Learn to love plan B or C
Have you ever found yourself having your first plan not succeed and then you had to move on to plan B or C or maybe plan D? Did you ever notice that the alternatives seemed to be more difficult or frustrating than the plan before it?
I can remember a date night with my wife, where I became frustrated that we missed the 7pm movie due to the babysitter being late and we had to adjust our plans. The goal was to go out and enjoy watching the movie and be together, not necessarily the 7pm movie. I was so caught up with the evening not going as I had planned it that I was not a very good date night companion.

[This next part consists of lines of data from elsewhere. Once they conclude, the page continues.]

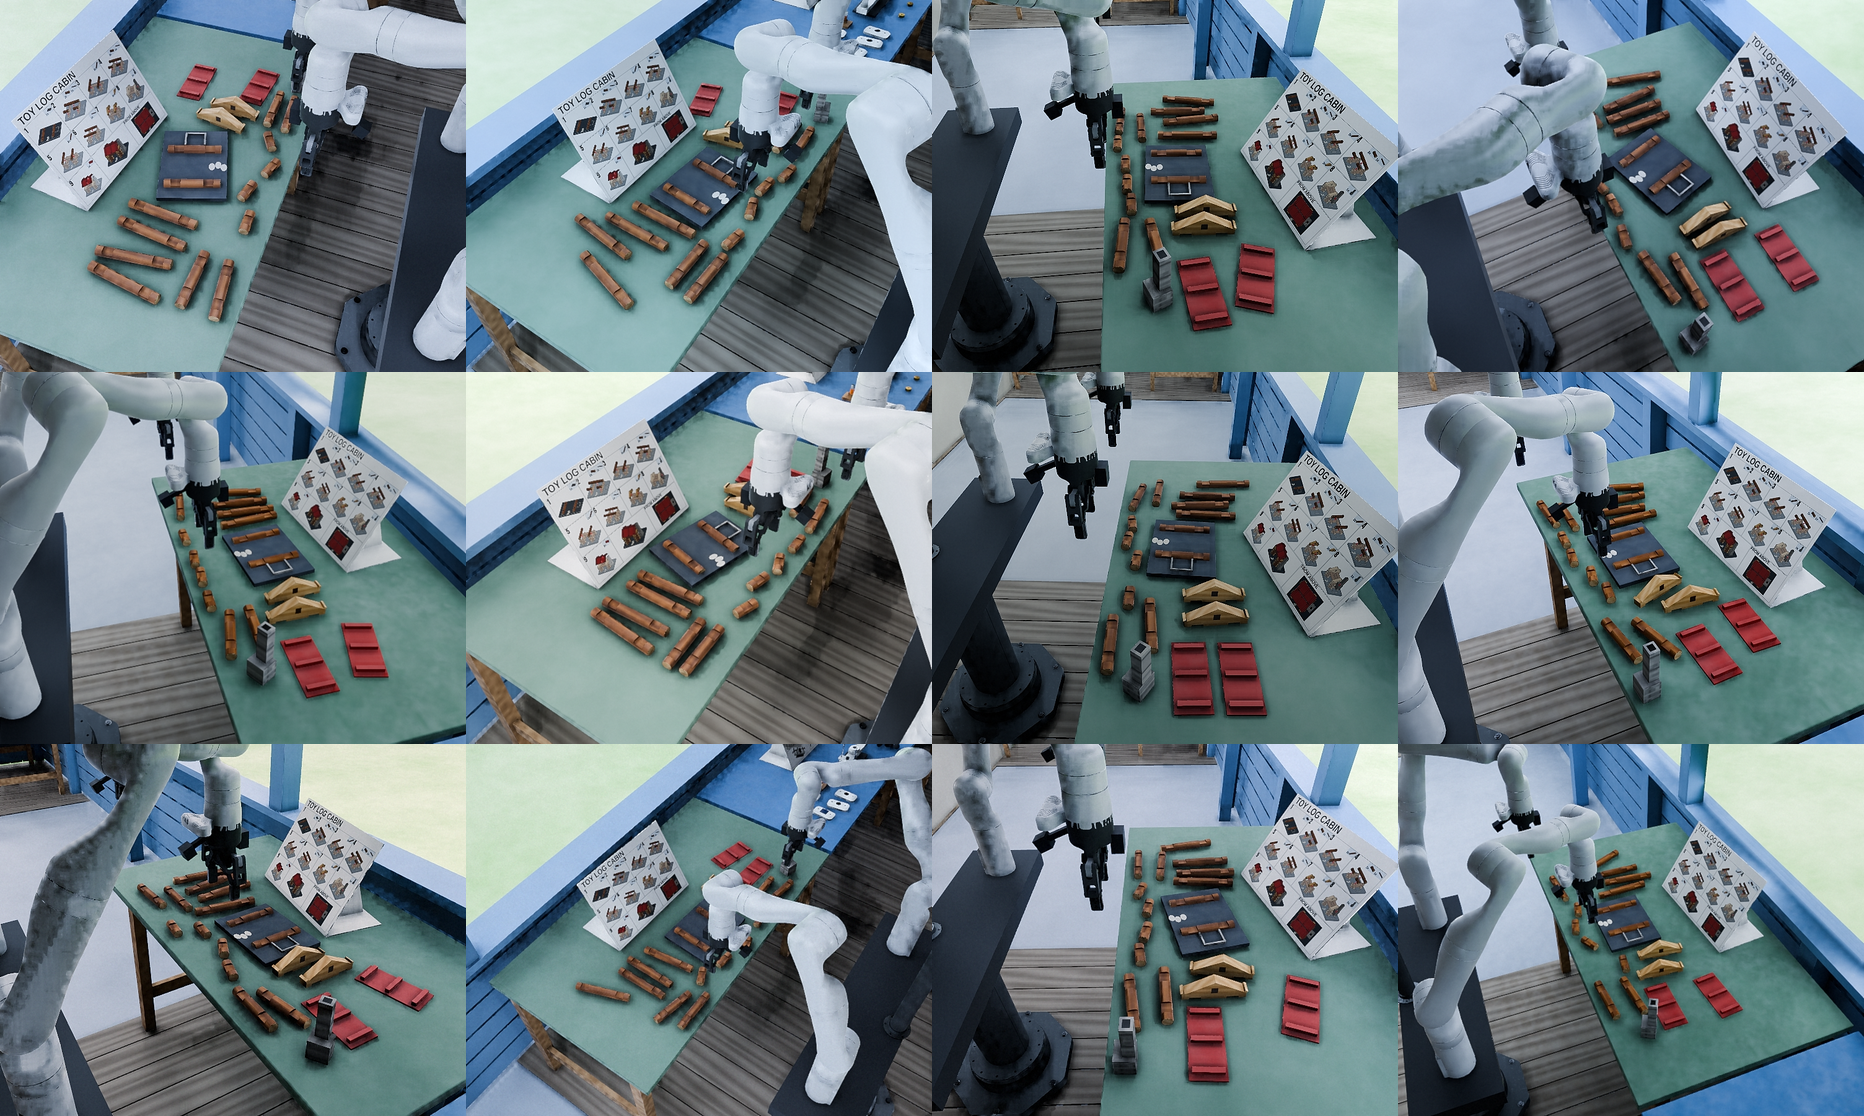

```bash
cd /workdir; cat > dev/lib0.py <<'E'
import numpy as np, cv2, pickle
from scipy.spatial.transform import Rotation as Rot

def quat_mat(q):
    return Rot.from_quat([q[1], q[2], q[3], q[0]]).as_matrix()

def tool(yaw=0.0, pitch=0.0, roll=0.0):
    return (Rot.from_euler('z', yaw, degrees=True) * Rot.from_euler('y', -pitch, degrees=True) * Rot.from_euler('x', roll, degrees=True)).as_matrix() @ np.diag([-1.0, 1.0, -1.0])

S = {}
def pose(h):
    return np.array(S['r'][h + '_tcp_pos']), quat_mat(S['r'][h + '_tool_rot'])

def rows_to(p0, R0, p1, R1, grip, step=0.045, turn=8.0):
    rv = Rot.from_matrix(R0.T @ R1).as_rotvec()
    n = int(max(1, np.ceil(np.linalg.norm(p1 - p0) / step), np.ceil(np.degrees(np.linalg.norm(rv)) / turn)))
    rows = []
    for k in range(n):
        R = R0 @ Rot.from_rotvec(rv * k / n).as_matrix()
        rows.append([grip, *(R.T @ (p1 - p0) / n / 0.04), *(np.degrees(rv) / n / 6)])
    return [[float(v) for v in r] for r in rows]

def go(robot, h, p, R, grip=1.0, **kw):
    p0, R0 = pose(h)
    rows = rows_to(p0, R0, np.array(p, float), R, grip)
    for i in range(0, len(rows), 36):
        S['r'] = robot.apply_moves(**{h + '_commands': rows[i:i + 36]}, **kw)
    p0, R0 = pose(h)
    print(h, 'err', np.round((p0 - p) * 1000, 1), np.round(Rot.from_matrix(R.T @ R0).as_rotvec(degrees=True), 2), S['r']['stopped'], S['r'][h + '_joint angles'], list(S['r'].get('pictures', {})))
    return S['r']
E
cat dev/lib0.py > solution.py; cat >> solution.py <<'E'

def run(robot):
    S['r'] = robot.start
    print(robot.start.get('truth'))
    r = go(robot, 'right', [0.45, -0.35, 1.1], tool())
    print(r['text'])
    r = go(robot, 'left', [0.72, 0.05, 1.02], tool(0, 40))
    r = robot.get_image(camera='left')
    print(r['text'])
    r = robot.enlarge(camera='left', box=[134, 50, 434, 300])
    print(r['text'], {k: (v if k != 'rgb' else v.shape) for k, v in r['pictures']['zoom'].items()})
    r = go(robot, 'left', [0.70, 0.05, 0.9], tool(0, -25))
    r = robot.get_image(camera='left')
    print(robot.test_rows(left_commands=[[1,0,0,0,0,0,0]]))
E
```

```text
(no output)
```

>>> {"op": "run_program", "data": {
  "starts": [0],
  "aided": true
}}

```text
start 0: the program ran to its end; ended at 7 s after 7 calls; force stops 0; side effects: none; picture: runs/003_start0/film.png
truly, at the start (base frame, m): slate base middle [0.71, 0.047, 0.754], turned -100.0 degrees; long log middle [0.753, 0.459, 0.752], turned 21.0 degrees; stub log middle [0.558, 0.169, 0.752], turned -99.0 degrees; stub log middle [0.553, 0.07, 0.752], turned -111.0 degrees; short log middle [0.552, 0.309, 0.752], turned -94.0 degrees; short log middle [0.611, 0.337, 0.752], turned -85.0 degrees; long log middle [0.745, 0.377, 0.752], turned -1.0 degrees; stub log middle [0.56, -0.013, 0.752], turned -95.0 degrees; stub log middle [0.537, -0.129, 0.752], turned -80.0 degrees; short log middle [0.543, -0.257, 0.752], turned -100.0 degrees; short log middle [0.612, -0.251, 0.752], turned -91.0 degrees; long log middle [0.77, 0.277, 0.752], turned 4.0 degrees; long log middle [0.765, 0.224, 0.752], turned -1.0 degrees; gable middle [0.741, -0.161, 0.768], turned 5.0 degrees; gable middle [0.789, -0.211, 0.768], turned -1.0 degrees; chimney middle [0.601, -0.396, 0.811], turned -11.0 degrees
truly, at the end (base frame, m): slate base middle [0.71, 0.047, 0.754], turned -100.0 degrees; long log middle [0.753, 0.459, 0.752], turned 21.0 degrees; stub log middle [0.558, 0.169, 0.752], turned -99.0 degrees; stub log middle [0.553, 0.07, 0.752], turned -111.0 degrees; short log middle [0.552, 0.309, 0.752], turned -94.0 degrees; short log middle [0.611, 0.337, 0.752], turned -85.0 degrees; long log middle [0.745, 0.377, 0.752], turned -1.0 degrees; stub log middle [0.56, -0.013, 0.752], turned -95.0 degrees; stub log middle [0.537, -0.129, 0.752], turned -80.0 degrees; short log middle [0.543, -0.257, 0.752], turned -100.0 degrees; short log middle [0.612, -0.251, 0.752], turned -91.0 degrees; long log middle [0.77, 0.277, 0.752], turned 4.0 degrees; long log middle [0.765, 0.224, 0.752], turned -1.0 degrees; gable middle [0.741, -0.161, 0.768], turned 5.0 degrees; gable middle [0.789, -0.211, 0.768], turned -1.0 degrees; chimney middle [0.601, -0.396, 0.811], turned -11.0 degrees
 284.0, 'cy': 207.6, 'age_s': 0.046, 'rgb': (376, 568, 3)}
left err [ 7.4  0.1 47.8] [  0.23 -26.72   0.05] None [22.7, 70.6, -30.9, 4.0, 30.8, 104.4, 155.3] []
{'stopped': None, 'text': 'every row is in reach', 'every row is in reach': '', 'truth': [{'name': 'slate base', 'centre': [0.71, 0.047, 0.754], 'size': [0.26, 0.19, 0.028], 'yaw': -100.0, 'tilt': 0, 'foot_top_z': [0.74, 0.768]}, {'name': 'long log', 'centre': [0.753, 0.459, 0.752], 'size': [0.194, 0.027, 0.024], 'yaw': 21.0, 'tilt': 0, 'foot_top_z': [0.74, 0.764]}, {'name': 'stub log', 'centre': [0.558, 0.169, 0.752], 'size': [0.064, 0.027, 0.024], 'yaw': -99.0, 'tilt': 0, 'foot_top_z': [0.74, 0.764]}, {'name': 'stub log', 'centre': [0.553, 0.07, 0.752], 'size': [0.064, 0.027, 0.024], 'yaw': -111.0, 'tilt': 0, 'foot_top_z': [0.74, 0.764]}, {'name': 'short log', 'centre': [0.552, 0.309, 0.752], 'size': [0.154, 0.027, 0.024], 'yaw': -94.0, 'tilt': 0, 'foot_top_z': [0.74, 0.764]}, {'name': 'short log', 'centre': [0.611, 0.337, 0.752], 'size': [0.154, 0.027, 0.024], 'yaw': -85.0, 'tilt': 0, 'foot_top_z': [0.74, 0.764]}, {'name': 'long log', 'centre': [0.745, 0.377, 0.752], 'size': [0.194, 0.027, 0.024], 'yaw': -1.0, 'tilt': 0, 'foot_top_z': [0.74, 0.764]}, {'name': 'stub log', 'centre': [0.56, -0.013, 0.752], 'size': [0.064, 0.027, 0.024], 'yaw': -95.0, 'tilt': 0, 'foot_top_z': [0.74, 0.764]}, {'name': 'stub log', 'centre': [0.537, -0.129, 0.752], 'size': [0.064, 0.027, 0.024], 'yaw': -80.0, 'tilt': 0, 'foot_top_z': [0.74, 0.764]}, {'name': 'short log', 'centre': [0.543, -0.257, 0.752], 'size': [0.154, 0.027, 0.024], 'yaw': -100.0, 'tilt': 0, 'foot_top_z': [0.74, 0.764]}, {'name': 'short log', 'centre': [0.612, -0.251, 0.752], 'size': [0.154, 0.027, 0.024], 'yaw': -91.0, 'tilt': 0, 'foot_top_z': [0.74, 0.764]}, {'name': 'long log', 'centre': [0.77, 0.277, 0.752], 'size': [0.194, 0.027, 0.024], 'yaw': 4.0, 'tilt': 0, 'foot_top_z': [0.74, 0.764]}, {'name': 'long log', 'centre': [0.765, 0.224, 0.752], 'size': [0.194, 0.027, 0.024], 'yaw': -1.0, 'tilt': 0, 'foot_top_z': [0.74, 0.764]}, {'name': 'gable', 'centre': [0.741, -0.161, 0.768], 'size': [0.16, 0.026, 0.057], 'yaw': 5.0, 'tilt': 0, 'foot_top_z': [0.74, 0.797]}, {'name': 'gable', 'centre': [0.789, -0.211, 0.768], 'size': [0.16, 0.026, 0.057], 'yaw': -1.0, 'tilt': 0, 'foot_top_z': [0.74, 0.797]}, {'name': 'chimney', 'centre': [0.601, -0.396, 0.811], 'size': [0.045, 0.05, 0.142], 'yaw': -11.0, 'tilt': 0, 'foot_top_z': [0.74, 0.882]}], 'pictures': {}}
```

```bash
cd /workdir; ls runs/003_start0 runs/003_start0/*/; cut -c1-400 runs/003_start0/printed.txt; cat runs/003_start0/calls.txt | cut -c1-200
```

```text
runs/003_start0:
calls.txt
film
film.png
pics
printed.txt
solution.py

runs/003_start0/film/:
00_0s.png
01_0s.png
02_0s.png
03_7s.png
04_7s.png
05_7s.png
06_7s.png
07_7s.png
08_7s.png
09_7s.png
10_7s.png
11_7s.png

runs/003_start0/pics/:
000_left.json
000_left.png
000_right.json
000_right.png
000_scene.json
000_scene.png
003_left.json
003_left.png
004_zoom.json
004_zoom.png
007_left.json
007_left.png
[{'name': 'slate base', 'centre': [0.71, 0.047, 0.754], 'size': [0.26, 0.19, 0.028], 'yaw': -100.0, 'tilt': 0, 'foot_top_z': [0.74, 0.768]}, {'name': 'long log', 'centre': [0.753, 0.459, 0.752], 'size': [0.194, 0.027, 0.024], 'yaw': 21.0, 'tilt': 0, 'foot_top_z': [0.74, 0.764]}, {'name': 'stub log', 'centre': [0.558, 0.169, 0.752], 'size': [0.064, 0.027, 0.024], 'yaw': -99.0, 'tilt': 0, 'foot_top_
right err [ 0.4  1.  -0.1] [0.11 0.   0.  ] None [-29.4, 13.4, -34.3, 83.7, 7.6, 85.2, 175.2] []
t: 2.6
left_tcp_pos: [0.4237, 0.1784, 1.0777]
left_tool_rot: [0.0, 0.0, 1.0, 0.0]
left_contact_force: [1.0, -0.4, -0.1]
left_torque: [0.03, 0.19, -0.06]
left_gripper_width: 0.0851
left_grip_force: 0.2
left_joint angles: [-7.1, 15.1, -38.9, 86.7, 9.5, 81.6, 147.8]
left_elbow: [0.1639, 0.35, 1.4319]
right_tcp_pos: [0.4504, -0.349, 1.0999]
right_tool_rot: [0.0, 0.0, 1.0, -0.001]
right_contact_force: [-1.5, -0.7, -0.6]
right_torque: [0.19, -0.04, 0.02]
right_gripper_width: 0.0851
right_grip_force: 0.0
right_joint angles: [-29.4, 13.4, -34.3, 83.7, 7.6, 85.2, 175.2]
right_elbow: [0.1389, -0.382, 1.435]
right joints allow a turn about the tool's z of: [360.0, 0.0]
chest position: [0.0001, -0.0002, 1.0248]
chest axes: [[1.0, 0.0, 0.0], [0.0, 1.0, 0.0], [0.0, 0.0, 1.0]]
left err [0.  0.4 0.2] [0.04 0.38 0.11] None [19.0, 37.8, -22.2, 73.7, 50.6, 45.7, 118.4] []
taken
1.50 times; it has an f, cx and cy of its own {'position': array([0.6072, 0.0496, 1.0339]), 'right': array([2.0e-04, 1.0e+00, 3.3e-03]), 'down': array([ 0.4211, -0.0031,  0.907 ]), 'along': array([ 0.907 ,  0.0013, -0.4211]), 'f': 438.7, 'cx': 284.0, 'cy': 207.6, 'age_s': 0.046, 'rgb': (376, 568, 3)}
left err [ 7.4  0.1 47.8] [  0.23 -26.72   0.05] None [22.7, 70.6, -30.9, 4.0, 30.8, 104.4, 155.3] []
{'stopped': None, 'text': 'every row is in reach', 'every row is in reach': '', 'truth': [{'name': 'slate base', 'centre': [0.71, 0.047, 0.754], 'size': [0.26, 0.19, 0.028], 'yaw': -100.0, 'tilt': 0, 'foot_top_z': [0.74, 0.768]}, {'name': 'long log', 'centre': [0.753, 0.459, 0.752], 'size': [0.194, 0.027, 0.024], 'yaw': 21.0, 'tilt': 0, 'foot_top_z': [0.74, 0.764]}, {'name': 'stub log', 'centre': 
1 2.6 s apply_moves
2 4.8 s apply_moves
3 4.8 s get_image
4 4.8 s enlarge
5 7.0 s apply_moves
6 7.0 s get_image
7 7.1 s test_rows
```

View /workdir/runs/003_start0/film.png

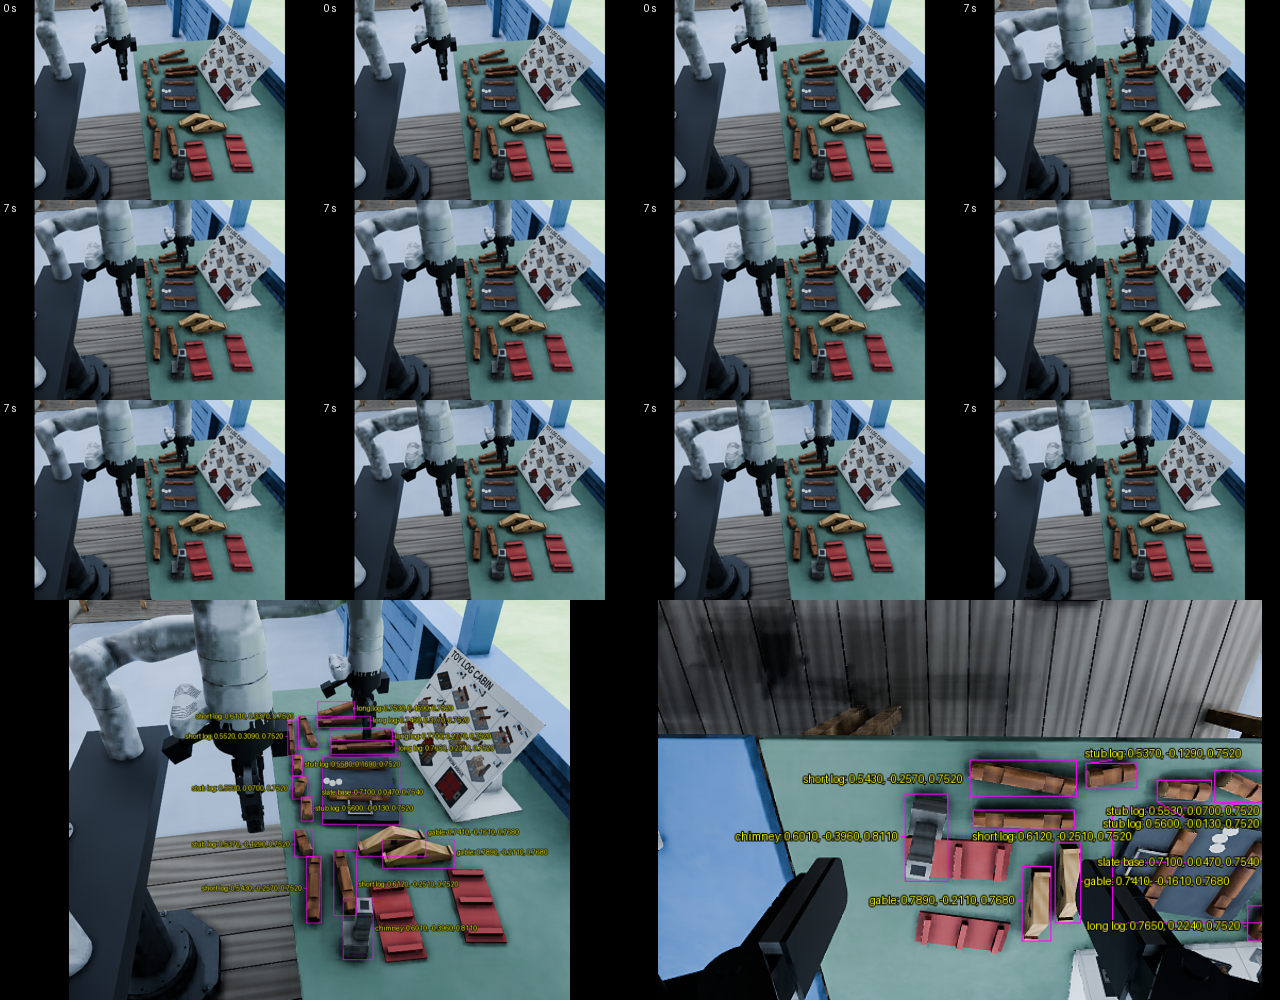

After the night ended, I had a chance to reflect about why I was so upset about having to change my planned course of action. Yes, there was frustration with not having the original plan go as expected and there was a delay, but most of the negative attitude had do with being so emotionally tied to the first plan. For some reason I couldn’t get past that emotional attachment with the first plan and the sense of failure around not being able to execute the way I wanted to.
I will bet that I am not alone in this emotional attachment to a plan. Let’s be honest here, show of hands of those of us who can get so locked in on a course of action that we can’t easily adjust and move on to another alternative.
I should have realized that the movie time was not that big of a deal to the overall datenight and the change in time resulted in seeing the show later. The baby sitter didn’t have to be home at a certain time. As a college student, she had her books, laptop, etc. and was going to be up studying at our place or hers anyway. Not a big deal that she was running unavoidably late that night but I couldn’t let it go. In being open here, this was not a great example of personal leadership.
So what did I do? Just what I would tell my personal or business clients to do, I put this item on my list of things to work on and became intentional about how I handled it in the future.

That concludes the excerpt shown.